Her narcissistic tendencies do not end in childhood but continue on through adulthood where she continues to interfere and damage their self esteem and any relationships they might form. Children of narcissistic parents frequently experience difficulty forming healthy relationships and are at increased risk for depression and anxiety.
21 signs of a narcissistic mother (be concerned if she has many of them)
- She has to be the center of attention all the time. This is a defining feature of narcissism. She will steal the spotlight or spoil any occasion if someone else is the center of attention.
- She demeans, criticizes and makes derogatory remarks to you. She always lets you know that she thinks less of you than your siblings or other people.
- She violates your boundaries. You feel like an extension of her. There is no privacy in your bathroom or bedroom; she regularly goes through your things to find information she then uses against you.
- She ‘favoritizes’. Narcissistic mothers often have one child who is “the golden child” and another who is the scapegoat.
- She undermines She will pick a fight with you or be especially critical and unpleasant just before you have to make a major effort.
- Everything she does is ‘deniable’. Cruelties are couched in loving terms; aggressive acts are paraded as thoughtfulness.
- She makes YOU look crazy. When you confront her with something she’s done, she’ll tell you that you have “a very vivid imagination” (common phrase that abusers use to invalidate your experience of their abuse) or that she has “no idea what you are talking about”.
- She’s jealous. If you get something nice, she’ll take it from you, spoil it for you or get something the same or better for herself.
- She’s a continuous liar. To you, she lies blatantly. To outsiders, she lies thoughtfully and in ways that can always be covered up.
- She manipulates your emotions in order to “feed on your pain”. This behavior is so common among narcissistic mothers that they are often referred to as “emotional vampires”.
- She is selfish and willful.
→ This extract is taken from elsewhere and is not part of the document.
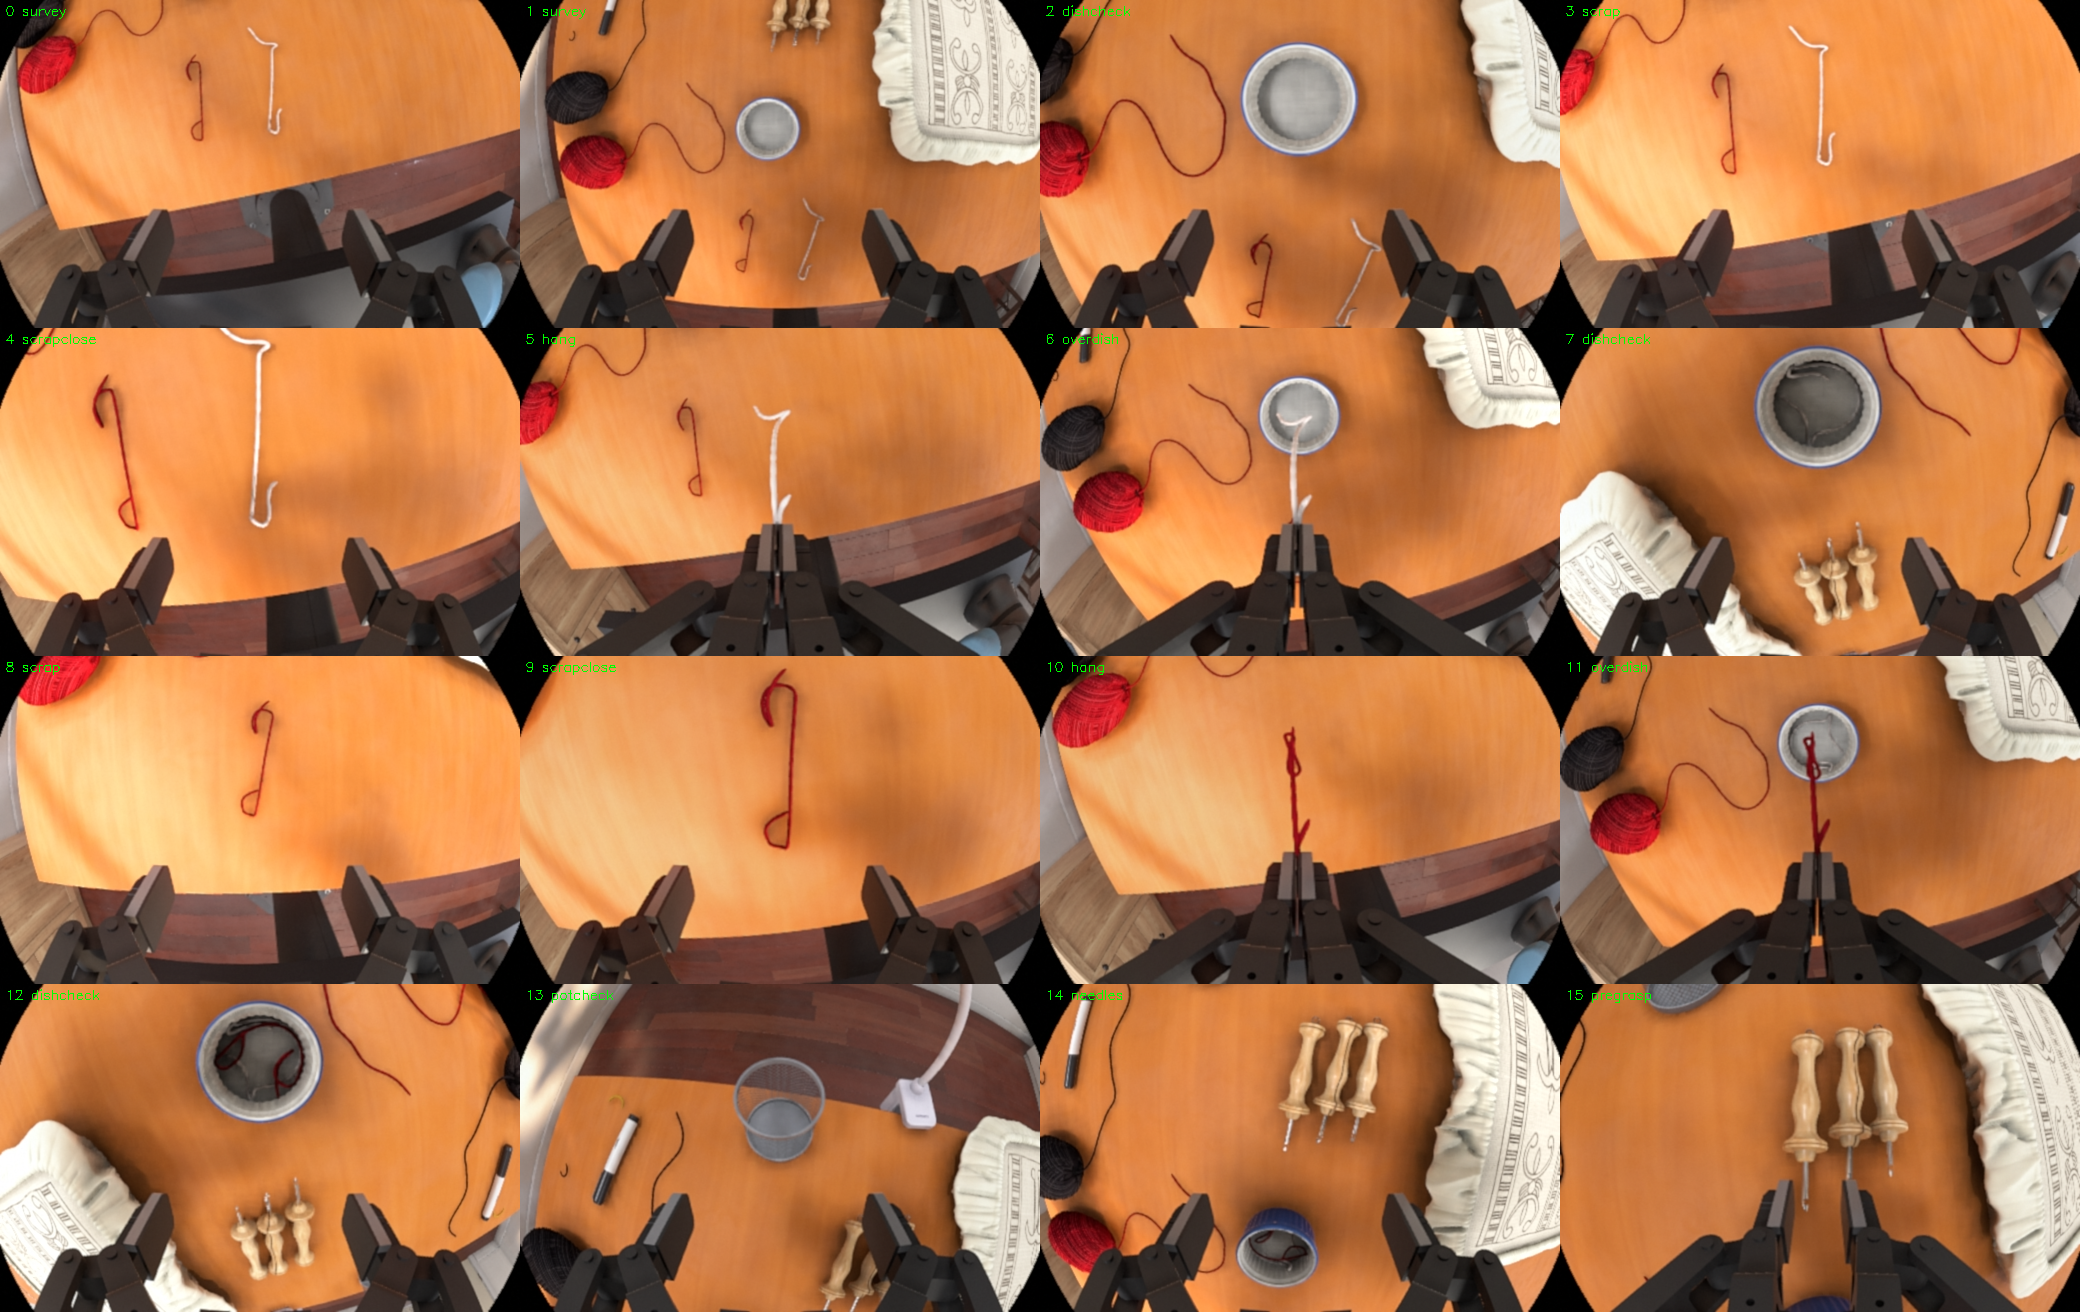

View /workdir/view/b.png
She makes sure SHE has the best of everything and always has to have her way.
- She is self-absorbed. Her feelings, needs and wants are Very Important and yours are irrelevant or insignificant.
- She is almost absurdly defensive and extremely sensitive to criticism.
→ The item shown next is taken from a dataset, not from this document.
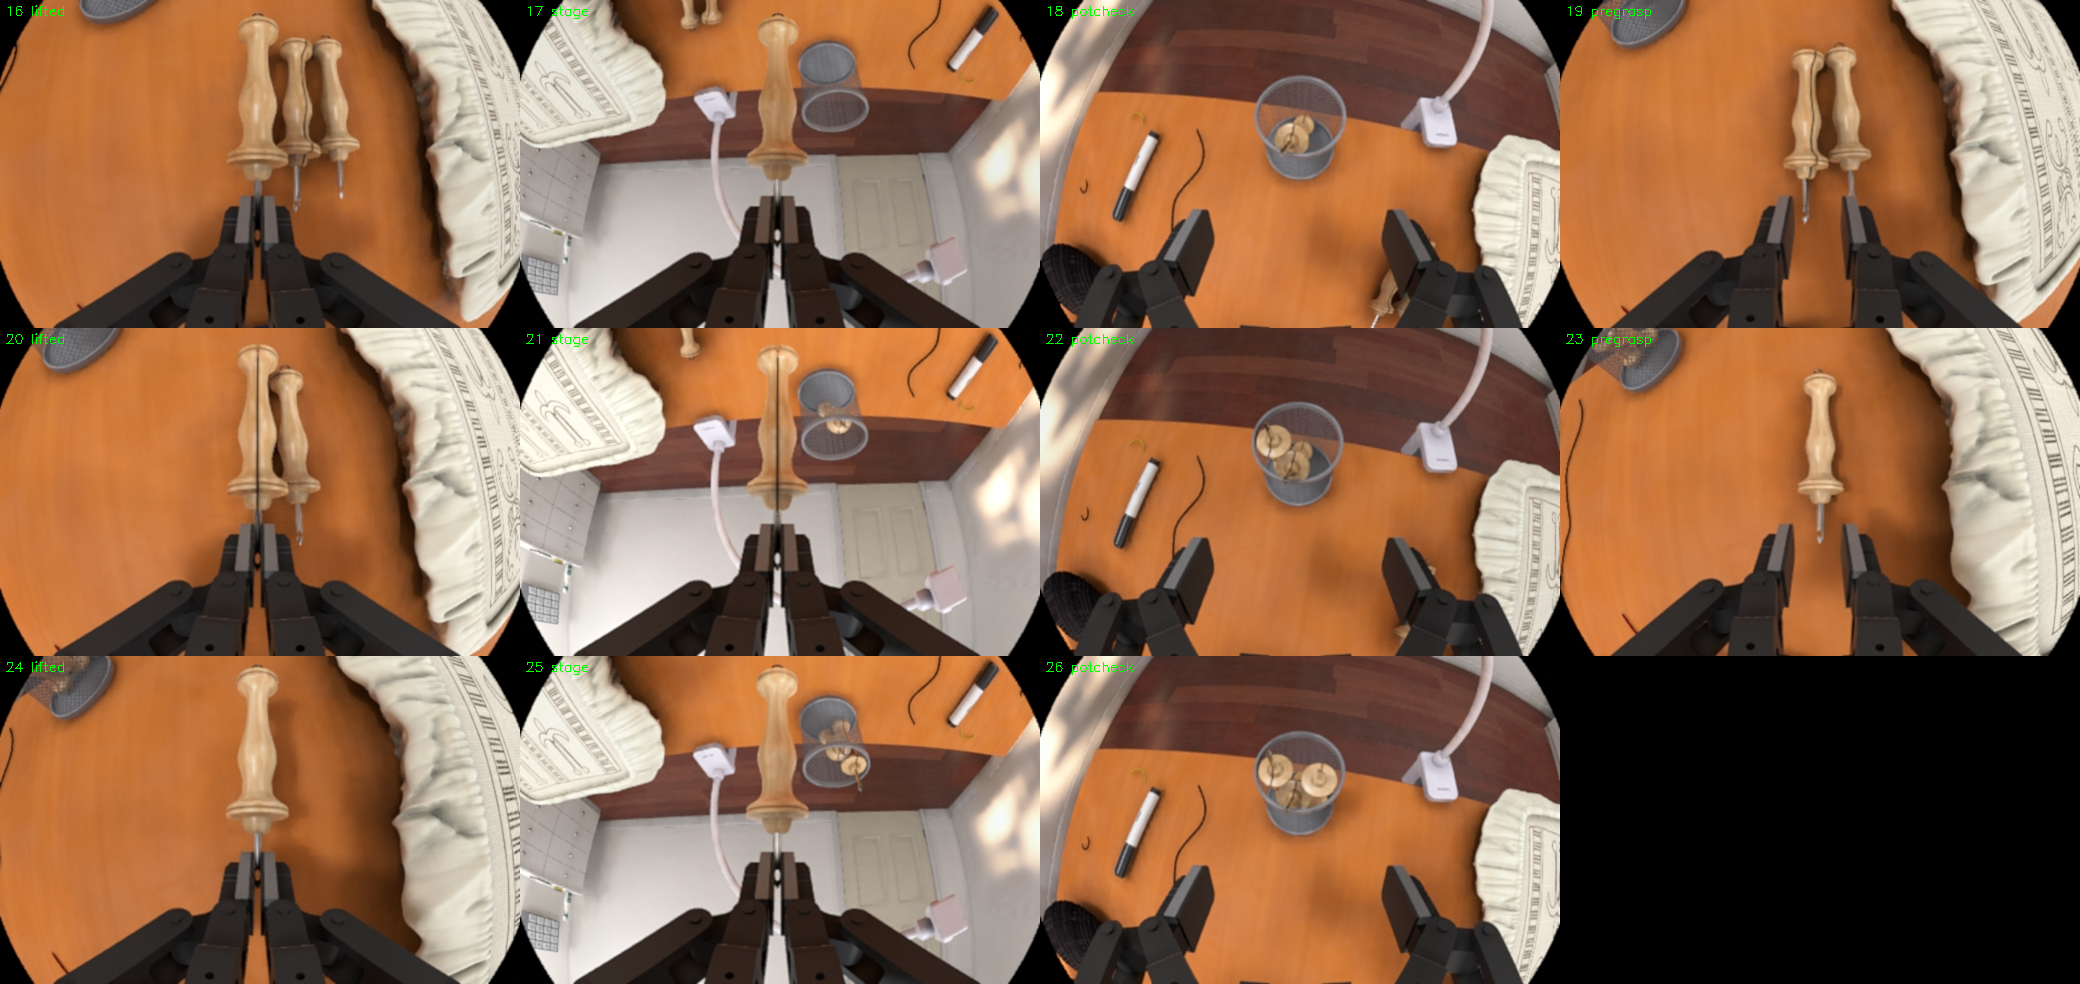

- She terrorized you. Narcissists teach you to beware of their wrath. If you give her everything she wants, you might be spared; but if you don’t-the punishments WILL come.
- She’s childish and petty; “getting even” with you is important to her.
- She is aggressive and shameless. She doesn’t ask, she demands. She won’t take no for an answer-she will push, arm-twist, or otherwise manipulate or abuse you until you give in.
- She “parentifies”. She sheds her parental responsibilities to the child as soon as she is able.
- She is exploitive. She will go to any length to get things from others for nothing (work, money, objects)- including taking money out of her children’s account or even stealing their identities.
- She projects. She will put her own poor behavior or character onto you so she can punish you. For example, you refuse an especially outlandish request of hers, she becomes enraged and furious at your refusal, then screams at you, “we’ll talk about it after you’ve calmed down and aren’t hysterical”.
- She is never wrong about anything. She will never, ever genuinely apologize for anything she has done or said.
- She is not aware that other people have feelings. She will occasionally slip up in public, and because of her lack of sympathy, will say something so callous it causes disbelief in people. The absence of empathy is another defining trait of narcissism and underlies most of the other signs that are on this list.